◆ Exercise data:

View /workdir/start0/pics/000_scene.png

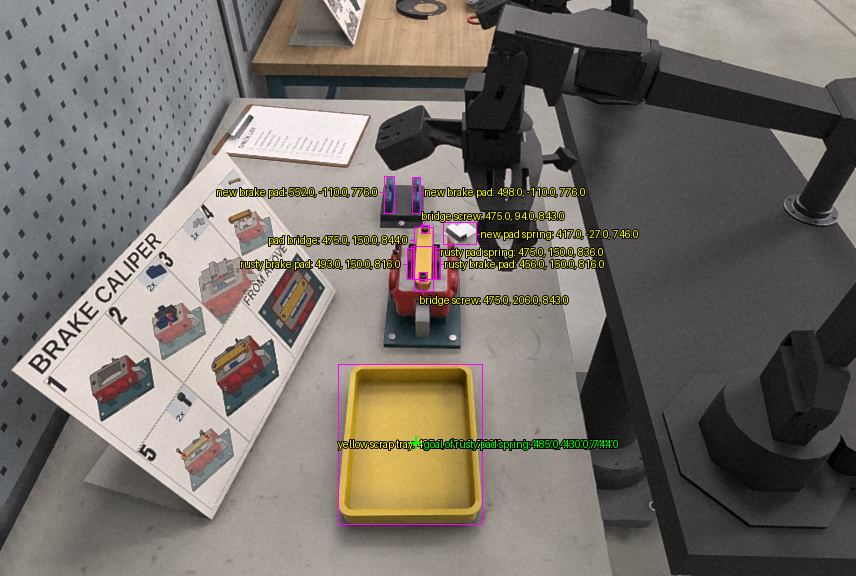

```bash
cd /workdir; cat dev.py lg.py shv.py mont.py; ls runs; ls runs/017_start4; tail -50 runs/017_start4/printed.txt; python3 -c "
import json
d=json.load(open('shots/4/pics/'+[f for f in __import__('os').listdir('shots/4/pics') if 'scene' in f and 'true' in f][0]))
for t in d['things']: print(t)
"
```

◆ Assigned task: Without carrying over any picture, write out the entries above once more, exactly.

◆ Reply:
View /workdir/start0/pics/000_scene.png


```bash
cd /workdir; cat dev.py lg.py shv.py mont.py; ls runs; ls runs/017_start4; tail -50 runs/017_start4/printed.txt; python3 -c "
import json
d=json.load(open('shots/4/pics/'+[f for f in __import__('os').listdir('shots/4/pics') if 'scene' in f and 'true' in f][0]))
for t in d['things']: print(t)
"
```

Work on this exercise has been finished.